Vázquez-Burgos v. Rodríguez-Pérez

111 F. Supp. 3d 135, 2015 WL 3965785
CourtDistrict Court, D. Puerto Rico
DecidedJune 30, 2015
DocketCivil No. 13-1701 (JAF)
StatusPublished

This text of 111 F. Supp. 3d 135 (Vázquez-Burgos v. Rodríguez-Pérez) is published on Counsel Stack Legal Research, covering District Court, D. Puerto Rico primary law. Counsel Stack provides free access to over 12 million legal documents including statutes, case law, regulations, and constitutions.

Bluebook
Vázquez-Burgos v. Rodríguez-Pérez, 111 F. Supp. 3d 135, 2015 WL 3965785 (prd 2015).

Opinion

REINSTATEMENT ORDER

JOSÉ ANTONIO FUSTÉ, District Judge.

This is a case about contract employees of a municipality whose transitory employment contracts were continuously renewed over as many as eleven years. The First Circuit is very familiar with the concept of transitory employees. These are individuals who central and municipal governments hire disregarding the Puerto Rico personnel laws that basically contemplate career employees and trust employees. It is a local practice to contract transitory employees and they are renewed year after year. They earn less and have no right to a pension or a proprietary interest in employment. See Cordero v. De Jesus-Mendez, 867 F.2d 1, 18-20 (1st Cir.1989).
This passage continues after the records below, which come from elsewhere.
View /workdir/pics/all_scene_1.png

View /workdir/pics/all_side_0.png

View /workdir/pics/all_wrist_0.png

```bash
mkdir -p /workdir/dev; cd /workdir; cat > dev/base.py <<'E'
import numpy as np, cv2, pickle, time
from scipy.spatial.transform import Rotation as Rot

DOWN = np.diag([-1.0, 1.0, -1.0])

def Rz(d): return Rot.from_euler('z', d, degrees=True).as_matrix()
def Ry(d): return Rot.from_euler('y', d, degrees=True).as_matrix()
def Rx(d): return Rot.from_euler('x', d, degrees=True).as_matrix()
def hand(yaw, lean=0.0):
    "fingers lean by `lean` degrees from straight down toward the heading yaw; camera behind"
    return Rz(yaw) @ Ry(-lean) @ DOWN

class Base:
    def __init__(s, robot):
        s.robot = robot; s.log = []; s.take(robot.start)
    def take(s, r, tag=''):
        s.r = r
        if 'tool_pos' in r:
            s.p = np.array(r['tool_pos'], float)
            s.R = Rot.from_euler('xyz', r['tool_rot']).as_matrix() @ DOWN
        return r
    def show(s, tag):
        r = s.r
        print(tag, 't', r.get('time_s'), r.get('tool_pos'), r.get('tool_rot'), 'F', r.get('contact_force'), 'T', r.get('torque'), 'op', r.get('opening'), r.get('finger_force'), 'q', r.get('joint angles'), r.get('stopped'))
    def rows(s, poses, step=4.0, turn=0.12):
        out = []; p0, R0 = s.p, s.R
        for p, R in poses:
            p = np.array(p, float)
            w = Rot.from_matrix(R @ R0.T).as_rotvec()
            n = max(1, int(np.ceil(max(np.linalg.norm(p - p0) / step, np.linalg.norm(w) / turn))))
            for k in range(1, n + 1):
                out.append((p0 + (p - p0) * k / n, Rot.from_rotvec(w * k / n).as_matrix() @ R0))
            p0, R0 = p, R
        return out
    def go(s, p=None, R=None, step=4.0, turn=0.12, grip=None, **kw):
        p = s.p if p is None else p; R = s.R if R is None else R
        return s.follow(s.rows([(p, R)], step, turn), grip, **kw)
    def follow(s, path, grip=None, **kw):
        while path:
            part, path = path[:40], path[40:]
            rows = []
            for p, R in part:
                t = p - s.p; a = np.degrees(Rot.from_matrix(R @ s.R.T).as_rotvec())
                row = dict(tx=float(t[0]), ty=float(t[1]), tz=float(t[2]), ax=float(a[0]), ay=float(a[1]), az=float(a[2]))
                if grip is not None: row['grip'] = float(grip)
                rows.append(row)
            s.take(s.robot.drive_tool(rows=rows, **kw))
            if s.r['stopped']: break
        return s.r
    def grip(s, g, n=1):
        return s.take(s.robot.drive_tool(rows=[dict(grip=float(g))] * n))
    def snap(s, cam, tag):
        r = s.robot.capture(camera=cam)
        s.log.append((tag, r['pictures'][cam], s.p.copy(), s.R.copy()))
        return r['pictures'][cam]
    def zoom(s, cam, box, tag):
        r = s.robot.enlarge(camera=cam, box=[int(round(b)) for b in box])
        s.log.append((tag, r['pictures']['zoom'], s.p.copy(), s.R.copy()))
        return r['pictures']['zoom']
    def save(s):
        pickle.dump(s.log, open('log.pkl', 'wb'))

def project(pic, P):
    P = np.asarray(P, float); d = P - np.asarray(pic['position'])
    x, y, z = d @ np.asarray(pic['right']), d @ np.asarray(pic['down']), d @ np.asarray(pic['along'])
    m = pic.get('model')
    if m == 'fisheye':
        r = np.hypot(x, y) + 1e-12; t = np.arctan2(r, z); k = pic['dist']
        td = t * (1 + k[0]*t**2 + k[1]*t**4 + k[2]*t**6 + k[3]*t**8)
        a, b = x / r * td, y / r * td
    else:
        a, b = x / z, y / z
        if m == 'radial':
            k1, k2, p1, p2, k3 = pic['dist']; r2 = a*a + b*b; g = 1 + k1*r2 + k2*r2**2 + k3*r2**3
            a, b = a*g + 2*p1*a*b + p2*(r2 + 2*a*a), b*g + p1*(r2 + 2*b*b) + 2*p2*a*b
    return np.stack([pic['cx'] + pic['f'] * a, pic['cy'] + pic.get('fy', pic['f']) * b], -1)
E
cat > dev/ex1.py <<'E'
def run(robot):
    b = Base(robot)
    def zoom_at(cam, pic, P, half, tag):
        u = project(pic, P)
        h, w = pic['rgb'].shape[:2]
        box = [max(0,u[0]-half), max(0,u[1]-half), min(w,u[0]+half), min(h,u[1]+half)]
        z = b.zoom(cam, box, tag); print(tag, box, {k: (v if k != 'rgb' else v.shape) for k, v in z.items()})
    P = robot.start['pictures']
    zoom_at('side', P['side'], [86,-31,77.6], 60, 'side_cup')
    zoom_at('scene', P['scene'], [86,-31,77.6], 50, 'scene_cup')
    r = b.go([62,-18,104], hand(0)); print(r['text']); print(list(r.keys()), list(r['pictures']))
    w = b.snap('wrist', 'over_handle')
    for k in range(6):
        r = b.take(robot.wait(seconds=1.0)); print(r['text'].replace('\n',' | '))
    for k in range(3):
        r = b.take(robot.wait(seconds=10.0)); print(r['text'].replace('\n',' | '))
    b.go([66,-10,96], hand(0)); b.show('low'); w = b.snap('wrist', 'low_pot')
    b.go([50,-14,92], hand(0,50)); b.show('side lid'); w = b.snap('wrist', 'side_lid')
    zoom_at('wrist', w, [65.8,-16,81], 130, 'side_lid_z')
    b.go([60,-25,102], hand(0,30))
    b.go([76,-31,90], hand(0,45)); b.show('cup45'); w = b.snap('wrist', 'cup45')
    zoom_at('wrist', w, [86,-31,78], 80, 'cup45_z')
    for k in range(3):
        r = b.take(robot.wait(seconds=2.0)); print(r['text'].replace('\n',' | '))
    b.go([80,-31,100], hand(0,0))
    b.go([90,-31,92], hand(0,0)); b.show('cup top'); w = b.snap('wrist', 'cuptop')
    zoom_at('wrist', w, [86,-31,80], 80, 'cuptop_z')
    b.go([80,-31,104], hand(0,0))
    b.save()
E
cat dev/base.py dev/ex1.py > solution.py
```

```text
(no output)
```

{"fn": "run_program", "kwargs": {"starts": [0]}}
The thirteen Plaintiffs previously worked for the municipality of Cíales— eleven in the municipality’s Child Care Center program and two in the municipality’s Even Start Program — where they served as child care providers, teacher’s aides, teachers, and secretaries. These employees started with the programs from their inception. They were the original employees appointed to newly-created contractual positions under the auspices of the New Progressive Party mayor who had been in position in Cíales, Puerto Rico, for about twenty years. Plaintiffs’ contractual appointments did not displace a single person.

[138]*138In 2013, a new governing party, the Popular Democratic Party, was elected by some sixty votes, and Plaintiffs’ contracts were not renewed. Plaintiffs allege violations of the First Amendment of the United States Constitution, by way of political discrimination and retaliation, as well as violations of the laws and Constitution of the Commonwealth of Puerto Rico. A jury returned a verdict in their favor finding for all Plaintiffs and assessing back pay, compensatory damages, and punitive damages.

Plaintiffs’ demand included a request for equitable relief in the form of reinstatement of Plaintiffs to their contractual positions with all corresponding benefits. Upon the jury’s determination in Plaintiffs’ favor, the court turns now to the equitable relief requested.

“Once a right and a [constitutional] violation have been shown, the scope of a district court’s equitable powers to remedy past wrongs is broad, for breadth and flexibility are inherent in equitable remedies.” Swann v. Charlotte-Mecklenburg Bd. of Educ., 402 U.S. 1, 15, 91 S.Ct. 1267, 28 L.Ed.2d 554 (1971). The court may grant reinstatement as part of the equitable remedies available for § 1983 violations. Rosario-Torres v. Hernandez-Colon, 889 F.2d 314, 321 (1st Cir.1989) (en banc) (whether to reinstate a public employee fired in violation of § 1983 is within the discretion of trial court).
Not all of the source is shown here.